Amerika’da özellikle CNN katılımcı sayısının azlığına vurgu yapıyor. Trump CNN ile kanlı bıçaklı, cumartesi günü de doğrudan sayı tartışması yapanlara sert sözler sarf etti. CNN’in manipülatif ve operasyonel haberciliğine bizzat şahitlik etmiş fakat daha önceki yemin törenlerini görmüş ve Trump’ın törenine de katılmış birisi olarak söyleyebilirim ki katılımcı sayısı beklenen sayılara ulaşmadı.
Tören için ayrılan meydanın özellikle arka kısımları oldukça boştu.

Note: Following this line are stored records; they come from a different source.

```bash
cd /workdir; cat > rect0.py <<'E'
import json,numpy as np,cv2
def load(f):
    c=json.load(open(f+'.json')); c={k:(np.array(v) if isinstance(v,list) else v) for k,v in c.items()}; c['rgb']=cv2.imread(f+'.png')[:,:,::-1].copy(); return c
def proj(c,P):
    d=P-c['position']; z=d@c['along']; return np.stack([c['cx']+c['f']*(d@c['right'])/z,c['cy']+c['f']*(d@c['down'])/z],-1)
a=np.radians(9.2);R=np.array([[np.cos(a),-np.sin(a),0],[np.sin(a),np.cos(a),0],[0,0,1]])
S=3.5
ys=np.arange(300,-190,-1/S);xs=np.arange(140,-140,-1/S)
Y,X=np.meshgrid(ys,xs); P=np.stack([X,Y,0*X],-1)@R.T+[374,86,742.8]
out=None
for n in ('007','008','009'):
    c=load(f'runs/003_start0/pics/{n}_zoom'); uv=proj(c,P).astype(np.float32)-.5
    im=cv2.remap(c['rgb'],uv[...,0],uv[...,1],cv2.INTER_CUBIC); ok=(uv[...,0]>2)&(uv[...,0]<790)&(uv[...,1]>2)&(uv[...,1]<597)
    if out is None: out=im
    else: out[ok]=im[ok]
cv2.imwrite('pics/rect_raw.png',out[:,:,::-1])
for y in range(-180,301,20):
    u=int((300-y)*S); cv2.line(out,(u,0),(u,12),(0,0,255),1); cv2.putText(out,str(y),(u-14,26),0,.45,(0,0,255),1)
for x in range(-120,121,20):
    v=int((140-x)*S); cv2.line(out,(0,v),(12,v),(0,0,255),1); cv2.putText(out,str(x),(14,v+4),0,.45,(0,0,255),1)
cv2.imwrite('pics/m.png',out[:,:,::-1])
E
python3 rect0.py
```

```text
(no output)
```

Trump’tan bir balkon konuşması bekleyenler hayal kırıklığına uğradı, çünkü Trump bir nevi seçim kampanyası konuşması yaptı. Podyumu dolduran ‘devletlülerin’ yanında müesses nizama giydirdikçe giydirdi. Meydandaki halka ise seçim dönemindeki vaatlerini hatırlatmakla yetindi. Obama facia yönetimine rağmen her zaman iyi konuşma yazarlarıyla çalıştı. Trump ise muhtemelen konuşmasını kendi yazmıştı ve dürüst olmak gerekirse Trump çok kötü bir metin yazarı. Herkesi karşısına almayı vadettiği dört sene zarfında (eğer tamamlayabilirse) iyi konuşma yazarlarına fazlasıyla ihtiyaç duyacak.
Konuşmanın içeriğinde beklenmedik ve alışılmadık bir nokta yoktu. İş imkanlarının yeniden Amerika’ya dönmesi, halkın iktidarı, ülke içi güvenlik gibi konularda sağ muhafazakar toplumu tatmin edecek vaatlerde bulundu. Dikkat çekici bir nokta ise kalabalık tarafından en fazla alkışlanan vaadinin ‘radikalizmle mücadele’ olmasıydı. İçinde bulunduğumuz kalabalık, Trump’ın sözleri karşısında coşku dolu sloganlar attılar. Anlaşılan Müslümanların kayıt altına alınması tarzı uygulamaların hayata geçirilmesini bekliyorlar. Bu tür ayrımcı uygulamalara karşı çıkan çok sayıda Amerikalı olduğunu da hatırlatmakta fayda var. Cumartesi günkü ‘Kadın Yürüyüşü’ ismi verilen fakat doğrudan anti-Trump mitinge dönüşen gösterilerde de bu yönde çok sayıda pankart gözümüze ilişti.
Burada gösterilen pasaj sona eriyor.